If you go the college route, there is 4 years, and another 4 years to pay off the debt. Contrast that to someone who works for a lower wage but can get into a home earlier. A home in Silicon Valley at $500K and 4% appreciation for 8 years comes out to $684 or $184K ahead than the college graduate who is now making maybe $15K more a year.

Also, someone with 4 years of actual work experience is not going to be that far off from someone with a college degree and no work experience.

After 10-15 years of working in a field nobody cares whether you have a degree or not and any income differences from college are now outweighed by personal talent and ambition.
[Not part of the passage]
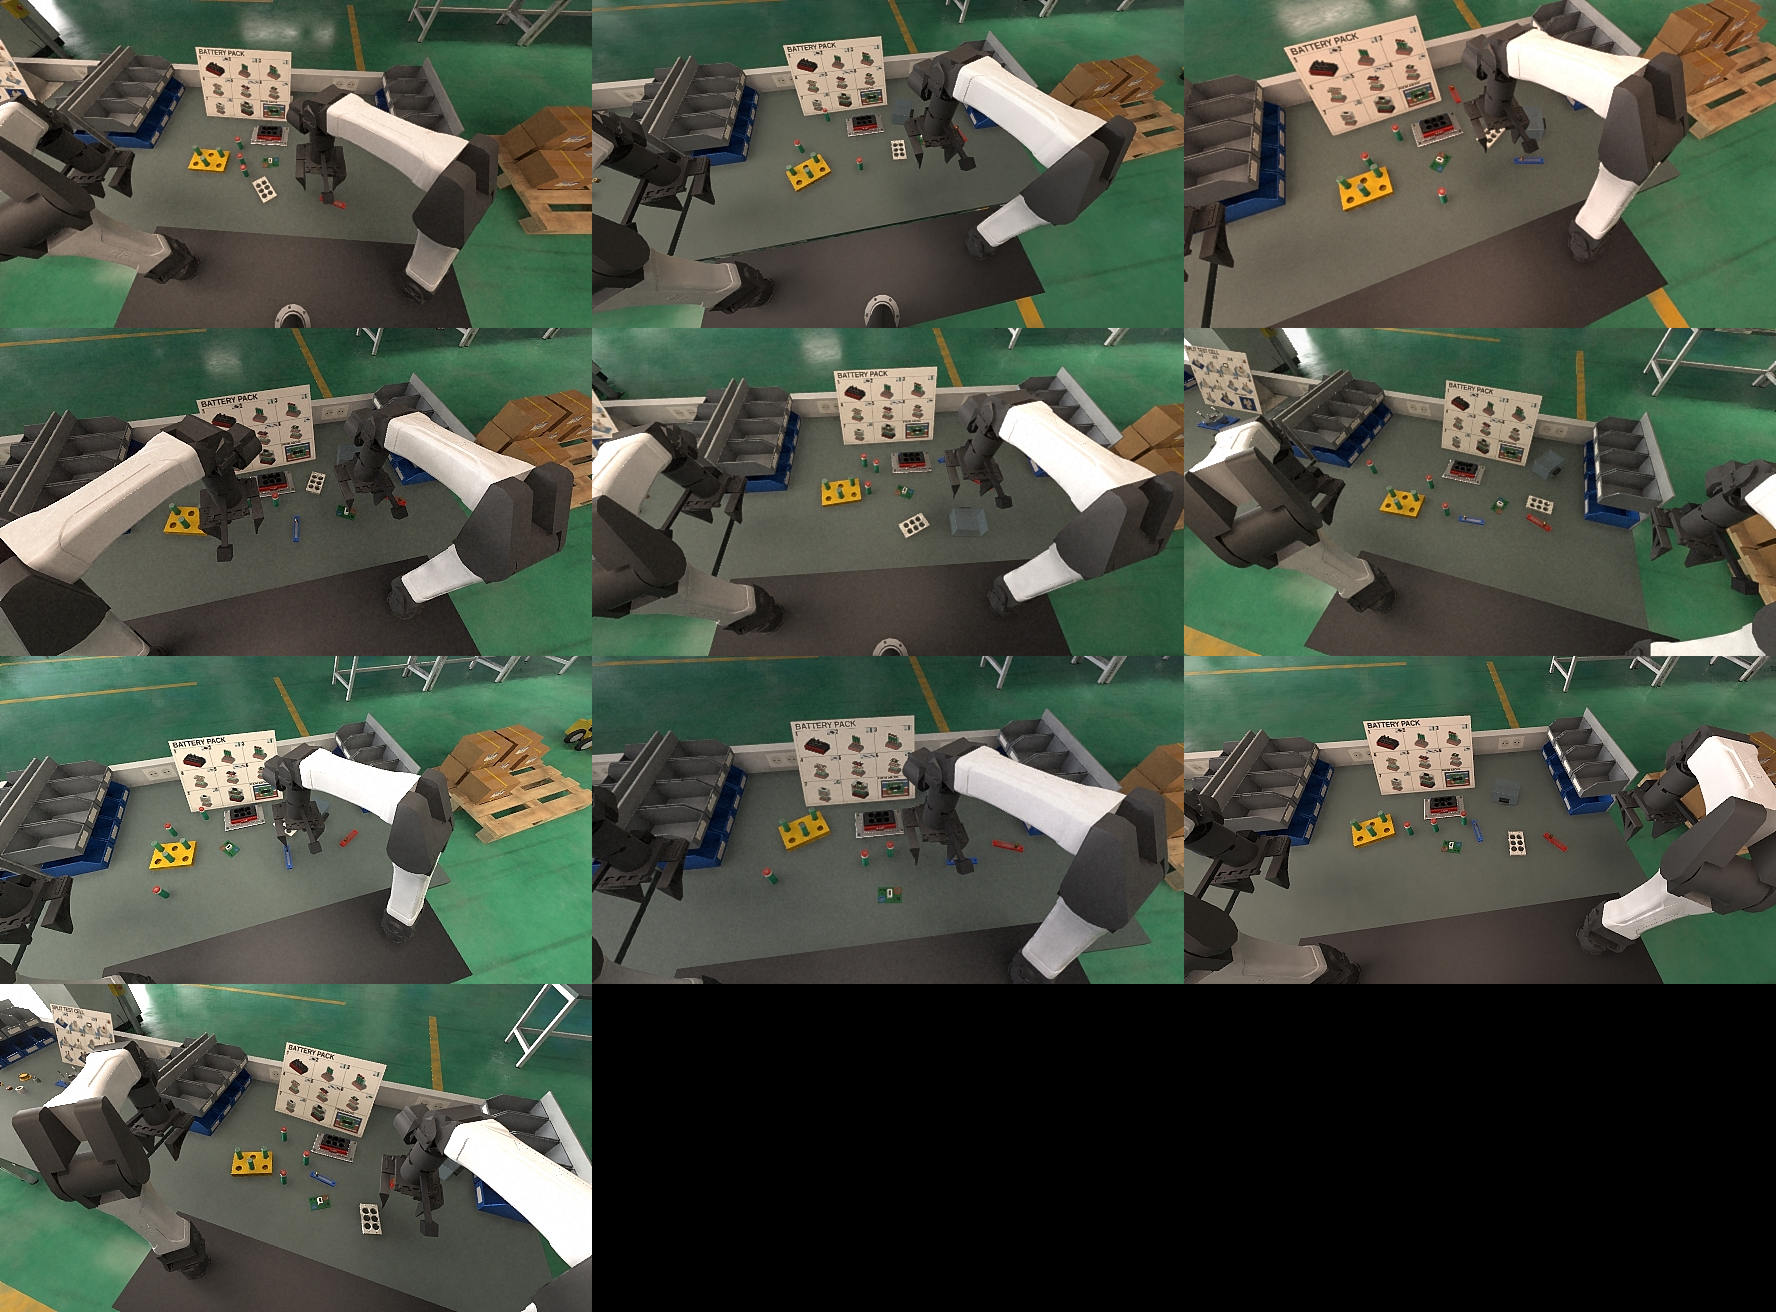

A significant number of employers won't even consider a person for an interview unless they have that piece of paper with their degree on it from any given college.
Just to inject some data into the conversation, see the third graph on this page http://www.electproject.org/home/voter-turnout/demographics/. It indicates that the turnout rate for the 18-29 age group is at the lowest it's been since at least 1986 (this is as far back as the charted data goes). 18-29 is also the age group with the lowest participation, relative to other age cohorts. I think the charts were made using data found here: http://www.census.gov/hhes/www/socdemo/voting/

As I've said before, politicians respond to incentives just like everyone else. Don't expect them to give a crap about you if you don't give them a reason to give a crap about you.

I suspect this could be true. A lot of my friends from Princeton and Upenn still don't have jobs, and its been a few years. The ones that did well were engineering and finance degrees, and even then most were looking for jobs from around 3 months to a year.

I've also noticed their parents seem more desperate to support their families, some taking part-time jobs post retirement. The most extreme example I can think of is one friend's dad an engineer who couldn't get hired became a barber(in the midwest). It really seems like a bad situation for everyone, like there aren't enough jobs for everyone.

Agreed. Various Waterloo and U of T friends here in Ontario are primarily underemployed, unless they move somewhere booming like SV. Lots of late 60s, early 70s people still banking up cash for retirement in technical roles that young people should (ideally) be training for.